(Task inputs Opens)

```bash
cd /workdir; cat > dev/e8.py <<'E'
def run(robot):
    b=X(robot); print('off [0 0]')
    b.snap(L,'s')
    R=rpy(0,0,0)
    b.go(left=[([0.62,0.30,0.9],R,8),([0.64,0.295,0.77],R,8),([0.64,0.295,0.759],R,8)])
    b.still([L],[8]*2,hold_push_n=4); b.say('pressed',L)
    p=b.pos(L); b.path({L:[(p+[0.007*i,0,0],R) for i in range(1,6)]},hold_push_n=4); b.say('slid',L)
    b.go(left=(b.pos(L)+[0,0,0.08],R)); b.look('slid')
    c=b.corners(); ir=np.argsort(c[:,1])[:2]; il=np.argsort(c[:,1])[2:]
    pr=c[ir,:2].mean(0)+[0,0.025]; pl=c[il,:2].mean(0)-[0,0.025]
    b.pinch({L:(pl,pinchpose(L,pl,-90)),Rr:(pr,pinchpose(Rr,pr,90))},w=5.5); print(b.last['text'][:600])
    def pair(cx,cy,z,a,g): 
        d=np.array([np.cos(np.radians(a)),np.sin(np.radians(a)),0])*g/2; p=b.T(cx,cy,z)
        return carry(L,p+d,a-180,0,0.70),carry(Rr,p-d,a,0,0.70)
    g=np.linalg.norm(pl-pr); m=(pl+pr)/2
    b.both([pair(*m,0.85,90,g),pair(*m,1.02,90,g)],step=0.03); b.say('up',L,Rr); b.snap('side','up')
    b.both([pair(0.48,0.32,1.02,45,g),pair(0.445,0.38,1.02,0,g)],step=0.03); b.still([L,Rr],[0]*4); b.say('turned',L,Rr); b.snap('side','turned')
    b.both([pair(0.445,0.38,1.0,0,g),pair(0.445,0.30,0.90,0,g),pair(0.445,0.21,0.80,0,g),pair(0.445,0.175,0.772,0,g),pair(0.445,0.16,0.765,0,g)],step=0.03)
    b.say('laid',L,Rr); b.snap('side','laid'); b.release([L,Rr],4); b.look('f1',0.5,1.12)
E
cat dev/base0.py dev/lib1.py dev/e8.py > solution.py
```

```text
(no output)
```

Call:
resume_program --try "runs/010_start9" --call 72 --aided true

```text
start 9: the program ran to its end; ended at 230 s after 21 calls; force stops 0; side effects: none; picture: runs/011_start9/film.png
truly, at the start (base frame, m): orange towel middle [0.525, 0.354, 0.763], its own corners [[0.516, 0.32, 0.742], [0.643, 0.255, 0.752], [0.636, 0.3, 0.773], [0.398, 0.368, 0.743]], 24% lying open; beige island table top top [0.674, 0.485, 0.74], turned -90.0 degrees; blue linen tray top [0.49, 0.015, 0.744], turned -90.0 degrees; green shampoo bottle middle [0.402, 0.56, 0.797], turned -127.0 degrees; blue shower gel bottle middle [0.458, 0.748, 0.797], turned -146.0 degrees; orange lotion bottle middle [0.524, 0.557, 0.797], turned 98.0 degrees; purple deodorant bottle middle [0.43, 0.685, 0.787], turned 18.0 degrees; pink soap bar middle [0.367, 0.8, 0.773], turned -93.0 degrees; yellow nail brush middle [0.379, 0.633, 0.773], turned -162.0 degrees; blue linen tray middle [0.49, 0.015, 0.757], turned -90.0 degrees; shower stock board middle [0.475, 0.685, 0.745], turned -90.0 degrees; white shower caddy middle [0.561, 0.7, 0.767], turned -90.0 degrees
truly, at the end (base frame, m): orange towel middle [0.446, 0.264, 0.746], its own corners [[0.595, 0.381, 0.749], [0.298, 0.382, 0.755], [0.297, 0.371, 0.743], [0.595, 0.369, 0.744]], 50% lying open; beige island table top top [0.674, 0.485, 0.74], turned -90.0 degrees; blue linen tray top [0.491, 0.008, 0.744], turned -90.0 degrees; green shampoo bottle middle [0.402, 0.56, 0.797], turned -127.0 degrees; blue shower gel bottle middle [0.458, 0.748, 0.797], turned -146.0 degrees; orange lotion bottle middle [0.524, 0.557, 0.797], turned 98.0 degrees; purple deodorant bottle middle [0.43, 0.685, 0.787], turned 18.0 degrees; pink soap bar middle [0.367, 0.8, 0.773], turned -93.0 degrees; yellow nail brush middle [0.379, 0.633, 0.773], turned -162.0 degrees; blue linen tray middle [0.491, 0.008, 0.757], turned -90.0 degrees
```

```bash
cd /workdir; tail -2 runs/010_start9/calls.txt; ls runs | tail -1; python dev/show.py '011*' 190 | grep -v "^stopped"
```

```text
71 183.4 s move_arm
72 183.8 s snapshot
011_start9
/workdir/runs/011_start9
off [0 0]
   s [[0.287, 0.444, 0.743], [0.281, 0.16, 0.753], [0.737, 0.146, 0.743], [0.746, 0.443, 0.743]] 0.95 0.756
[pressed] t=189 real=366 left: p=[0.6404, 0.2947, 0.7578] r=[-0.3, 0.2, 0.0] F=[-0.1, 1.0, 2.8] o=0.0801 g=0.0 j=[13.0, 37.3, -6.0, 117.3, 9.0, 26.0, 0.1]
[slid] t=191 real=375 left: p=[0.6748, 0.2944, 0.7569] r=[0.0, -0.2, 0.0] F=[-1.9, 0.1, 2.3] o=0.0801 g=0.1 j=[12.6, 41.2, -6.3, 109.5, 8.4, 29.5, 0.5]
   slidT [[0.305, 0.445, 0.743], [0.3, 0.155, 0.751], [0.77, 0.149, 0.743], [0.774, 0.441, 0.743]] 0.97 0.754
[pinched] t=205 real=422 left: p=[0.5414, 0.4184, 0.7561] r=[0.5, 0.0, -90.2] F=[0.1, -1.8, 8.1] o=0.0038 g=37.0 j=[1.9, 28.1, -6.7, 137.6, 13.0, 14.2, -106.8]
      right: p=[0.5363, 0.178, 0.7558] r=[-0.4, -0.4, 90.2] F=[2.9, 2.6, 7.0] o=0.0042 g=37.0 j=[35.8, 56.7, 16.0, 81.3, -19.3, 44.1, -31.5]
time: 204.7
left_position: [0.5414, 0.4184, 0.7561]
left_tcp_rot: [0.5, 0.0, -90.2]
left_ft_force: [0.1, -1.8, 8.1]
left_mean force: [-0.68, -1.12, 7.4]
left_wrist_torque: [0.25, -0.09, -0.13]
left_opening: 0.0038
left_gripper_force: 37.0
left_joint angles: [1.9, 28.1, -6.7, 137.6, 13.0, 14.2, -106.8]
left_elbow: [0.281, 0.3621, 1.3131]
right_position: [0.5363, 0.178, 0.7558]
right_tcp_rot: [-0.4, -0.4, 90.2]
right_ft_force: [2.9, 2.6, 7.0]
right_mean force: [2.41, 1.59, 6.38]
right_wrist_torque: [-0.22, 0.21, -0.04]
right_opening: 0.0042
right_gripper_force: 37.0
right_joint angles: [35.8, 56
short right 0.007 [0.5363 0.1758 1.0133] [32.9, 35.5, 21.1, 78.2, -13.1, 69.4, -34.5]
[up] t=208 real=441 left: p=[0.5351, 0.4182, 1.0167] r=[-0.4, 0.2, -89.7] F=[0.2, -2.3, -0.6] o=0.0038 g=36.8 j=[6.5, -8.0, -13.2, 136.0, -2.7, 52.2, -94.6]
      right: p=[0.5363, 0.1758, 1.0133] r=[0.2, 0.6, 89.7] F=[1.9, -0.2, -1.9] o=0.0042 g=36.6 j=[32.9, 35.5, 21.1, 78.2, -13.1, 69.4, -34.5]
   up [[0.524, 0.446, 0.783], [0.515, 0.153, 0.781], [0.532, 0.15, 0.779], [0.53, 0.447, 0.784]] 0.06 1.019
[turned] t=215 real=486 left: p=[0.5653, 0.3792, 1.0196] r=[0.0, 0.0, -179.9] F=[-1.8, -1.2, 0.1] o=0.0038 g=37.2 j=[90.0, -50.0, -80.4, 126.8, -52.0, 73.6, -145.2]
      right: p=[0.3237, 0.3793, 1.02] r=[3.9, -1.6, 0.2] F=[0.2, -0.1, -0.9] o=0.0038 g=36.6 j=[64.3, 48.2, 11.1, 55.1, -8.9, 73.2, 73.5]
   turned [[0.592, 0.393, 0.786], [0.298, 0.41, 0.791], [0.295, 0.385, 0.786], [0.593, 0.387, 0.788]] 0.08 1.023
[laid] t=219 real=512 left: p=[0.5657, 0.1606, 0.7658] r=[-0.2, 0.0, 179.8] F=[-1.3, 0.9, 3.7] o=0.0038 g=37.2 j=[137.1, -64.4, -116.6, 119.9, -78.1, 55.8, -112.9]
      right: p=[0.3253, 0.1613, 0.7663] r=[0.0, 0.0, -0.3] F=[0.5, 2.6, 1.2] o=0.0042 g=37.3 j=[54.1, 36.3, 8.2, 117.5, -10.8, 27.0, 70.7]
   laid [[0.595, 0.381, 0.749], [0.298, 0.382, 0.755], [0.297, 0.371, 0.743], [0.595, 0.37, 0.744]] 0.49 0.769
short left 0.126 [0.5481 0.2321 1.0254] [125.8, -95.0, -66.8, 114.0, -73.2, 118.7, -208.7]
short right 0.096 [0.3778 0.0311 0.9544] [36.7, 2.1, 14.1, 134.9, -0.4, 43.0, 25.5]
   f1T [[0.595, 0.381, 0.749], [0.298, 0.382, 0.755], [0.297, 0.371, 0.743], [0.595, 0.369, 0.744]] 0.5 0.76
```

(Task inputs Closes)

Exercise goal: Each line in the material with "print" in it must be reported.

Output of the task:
    b=X(robot); print('off [0 0]')
    b.pinch({L:(pl,pinchpose(L,pl,-90)),Rr:(pr,pinchpose(Rr,pr,90))},w=5.5); print(b.last['text'][:600])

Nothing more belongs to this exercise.